83 - Te Wu , Feng Fu , Long Wang 2018
We study the coevolutionary dynamics of the diversity of phenotype expression and the evolution of cooperation in the Prisoners Dilemma game. Rather than pre-assigning zero-or-one interaction rate, we diversify the rate of interaction by associating it with the phenotypes shared in common. Individuals each carry a set of potentially expressible phenotypes and expresses a certain number of phenotypes at a cost proportional to the number. The number of expressed phenotypes and thus the rate of interaction is an evolvable trait. Our results show that nonnegligible cost of expressing phenotypes restrains phenotype expression, and the evolutionary race mainly proceeds on between cooperative strains and defective strains who express a very few phenotypes.
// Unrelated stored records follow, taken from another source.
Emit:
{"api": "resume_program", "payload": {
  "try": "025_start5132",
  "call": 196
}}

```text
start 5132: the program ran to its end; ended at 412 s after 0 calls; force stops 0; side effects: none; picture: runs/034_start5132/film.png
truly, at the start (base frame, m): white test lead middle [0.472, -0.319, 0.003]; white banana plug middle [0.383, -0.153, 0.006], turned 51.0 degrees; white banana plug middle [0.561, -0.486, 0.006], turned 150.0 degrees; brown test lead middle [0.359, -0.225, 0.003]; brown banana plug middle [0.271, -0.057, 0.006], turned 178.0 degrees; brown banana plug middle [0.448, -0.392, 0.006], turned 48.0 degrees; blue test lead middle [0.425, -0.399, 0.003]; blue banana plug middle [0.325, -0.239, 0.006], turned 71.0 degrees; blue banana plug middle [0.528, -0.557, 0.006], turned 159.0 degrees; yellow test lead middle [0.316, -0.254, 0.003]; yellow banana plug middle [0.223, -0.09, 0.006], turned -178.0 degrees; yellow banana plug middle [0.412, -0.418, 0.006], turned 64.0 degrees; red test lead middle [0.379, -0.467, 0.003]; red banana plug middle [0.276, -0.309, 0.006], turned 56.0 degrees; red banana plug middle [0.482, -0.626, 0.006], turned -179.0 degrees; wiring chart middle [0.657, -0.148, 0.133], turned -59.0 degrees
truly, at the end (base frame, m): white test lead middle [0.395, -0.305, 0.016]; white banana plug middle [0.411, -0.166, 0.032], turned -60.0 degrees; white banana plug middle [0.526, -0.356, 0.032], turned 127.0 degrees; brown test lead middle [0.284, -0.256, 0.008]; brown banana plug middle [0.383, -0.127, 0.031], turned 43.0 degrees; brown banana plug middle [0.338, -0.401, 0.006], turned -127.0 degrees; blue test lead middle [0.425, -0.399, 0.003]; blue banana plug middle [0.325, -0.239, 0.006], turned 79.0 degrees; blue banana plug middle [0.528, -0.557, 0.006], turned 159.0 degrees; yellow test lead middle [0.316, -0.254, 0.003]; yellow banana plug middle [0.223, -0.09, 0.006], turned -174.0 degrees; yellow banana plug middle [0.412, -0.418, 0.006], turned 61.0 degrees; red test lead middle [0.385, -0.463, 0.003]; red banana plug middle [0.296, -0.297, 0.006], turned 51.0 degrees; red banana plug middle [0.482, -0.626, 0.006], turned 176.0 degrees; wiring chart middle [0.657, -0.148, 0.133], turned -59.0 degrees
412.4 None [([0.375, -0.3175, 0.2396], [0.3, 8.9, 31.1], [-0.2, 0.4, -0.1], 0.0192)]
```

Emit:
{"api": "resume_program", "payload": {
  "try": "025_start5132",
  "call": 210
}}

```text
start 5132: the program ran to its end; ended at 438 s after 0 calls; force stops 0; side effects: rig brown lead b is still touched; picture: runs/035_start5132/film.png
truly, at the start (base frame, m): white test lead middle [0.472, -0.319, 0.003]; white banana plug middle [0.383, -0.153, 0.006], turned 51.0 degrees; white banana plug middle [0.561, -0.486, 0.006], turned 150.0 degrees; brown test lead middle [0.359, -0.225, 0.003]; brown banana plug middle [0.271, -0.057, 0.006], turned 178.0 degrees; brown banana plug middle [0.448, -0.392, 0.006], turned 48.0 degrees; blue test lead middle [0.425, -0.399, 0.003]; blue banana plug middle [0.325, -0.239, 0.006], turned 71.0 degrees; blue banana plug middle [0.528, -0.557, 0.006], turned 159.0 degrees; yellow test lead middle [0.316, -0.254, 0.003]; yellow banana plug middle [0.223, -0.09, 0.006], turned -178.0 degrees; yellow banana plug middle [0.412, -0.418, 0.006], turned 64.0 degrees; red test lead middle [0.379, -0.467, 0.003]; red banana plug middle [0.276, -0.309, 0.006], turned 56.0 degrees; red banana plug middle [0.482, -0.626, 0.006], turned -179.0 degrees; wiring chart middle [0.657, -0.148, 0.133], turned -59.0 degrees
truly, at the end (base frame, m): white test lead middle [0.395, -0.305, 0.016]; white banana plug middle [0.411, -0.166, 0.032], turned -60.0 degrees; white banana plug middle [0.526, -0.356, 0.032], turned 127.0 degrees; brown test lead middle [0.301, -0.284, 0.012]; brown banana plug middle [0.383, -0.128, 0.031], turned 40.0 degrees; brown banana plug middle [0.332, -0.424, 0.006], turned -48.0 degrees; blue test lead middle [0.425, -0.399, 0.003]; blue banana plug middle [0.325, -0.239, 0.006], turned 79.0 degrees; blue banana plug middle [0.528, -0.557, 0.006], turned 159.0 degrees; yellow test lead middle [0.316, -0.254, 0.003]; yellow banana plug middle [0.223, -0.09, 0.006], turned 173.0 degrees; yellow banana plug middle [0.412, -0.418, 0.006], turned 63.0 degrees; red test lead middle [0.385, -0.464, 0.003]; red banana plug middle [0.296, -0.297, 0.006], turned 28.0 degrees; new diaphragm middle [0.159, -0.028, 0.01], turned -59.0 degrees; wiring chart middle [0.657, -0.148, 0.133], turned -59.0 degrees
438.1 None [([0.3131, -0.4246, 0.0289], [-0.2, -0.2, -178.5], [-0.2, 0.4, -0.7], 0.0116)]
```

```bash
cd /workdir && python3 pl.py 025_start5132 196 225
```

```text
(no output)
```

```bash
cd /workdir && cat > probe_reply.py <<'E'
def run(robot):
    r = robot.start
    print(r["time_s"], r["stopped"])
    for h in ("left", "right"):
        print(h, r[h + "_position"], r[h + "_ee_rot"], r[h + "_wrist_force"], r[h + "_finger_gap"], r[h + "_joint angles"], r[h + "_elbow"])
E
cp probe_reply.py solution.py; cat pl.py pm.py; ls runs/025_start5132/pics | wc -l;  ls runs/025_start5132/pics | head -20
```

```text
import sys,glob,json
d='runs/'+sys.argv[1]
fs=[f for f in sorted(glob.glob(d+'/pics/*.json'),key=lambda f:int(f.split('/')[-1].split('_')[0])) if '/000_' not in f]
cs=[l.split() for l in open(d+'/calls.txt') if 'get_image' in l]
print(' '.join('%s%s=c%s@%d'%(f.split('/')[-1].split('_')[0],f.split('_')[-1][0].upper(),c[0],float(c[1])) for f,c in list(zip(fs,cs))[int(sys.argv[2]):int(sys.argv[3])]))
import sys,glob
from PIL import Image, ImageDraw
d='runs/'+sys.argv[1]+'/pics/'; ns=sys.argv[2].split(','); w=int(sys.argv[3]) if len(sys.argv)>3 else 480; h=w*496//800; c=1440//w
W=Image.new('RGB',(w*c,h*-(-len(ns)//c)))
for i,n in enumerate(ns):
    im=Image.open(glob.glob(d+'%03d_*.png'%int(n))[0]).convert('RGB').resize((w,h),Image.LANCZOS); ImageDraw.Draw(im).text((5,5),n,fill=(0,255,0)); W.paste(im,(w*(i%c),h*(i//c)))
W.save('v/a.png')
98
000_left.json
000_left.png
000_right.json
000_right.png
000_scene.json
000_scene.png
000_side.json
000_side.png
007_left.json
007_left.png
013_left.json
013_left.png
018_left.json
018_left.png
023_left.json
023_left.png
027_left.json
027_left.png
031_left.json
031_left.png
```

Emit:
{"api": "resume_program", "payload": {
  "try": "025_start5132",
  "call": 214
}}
It pays for cooperative strains to express a very few phenotypes. Though such a low level of expression weakens reciprocity between cooperative strains, it decelerates rate of interaction between cooperative strains and defective strains to a larger degree, leading to the predominance of cooperative strains over defective strains. We also find that evolved diversity of phenotype expression can occasionally destabilize due to the invasion of defective mutants, implying that cooperation and diversity of phenotype expression can mutually reinforce each other. Therefore, our results provide new insights into better understanding the coevolution of cooperation and the diversity of phenotype expression.